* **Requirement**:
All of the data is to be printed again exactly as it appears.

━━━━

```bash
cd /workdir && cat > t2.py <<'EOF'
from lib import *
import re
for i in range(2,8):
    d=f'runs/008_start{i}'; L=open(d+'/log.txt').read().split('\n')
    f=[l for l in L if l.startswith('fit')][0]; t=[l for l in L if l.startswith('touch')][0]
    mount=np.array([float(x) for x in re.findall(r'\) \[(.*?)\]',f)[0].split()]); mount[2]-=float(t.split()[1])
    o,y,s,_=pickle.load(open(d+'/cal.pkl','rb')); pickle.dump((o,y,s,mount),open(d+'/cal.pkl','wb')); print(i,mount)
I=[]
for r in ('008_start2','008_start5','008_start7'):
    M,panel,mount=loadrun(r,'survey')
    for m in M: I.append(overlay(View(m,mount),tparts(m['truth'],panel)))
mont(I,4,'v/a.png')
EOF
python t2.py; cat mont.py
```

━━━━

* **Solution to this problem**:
```bash
cd /workdir && cat > t2.py <<'EOF'
from lib import *
import re
for i in range(2,8):
    d=f'runs/008_start{i}'; L=open(d+'/log.txt').read().split('\n')
    f=[l for l in L if l.startswith('fit')][0]; t=[l for l in L if l.startswith('touch')][0]
    mount=np.array([float(x) for x in re.findall(r'\) \[(.*?)\]',f)[0].split()]); mount[2]-=float(t.split()[1])
    o,y,s,_=pickle.load(open(d+'/cal.pkl','rb')); pickle.dump((o,y,s,mount),open(d+'/cal.pkl','wb')); print(i,mount)
I=[]
for r in ('008_start2','008_start5','008_start7'):
    M,panel,mount=loadrun(r,'survey')
    for m in M: I.append(overlay(View(m,mount),tparts(m['truth'],panel)))
mont(I,4,'v/a.png')
EOF
python t2.py; cat mont.py
```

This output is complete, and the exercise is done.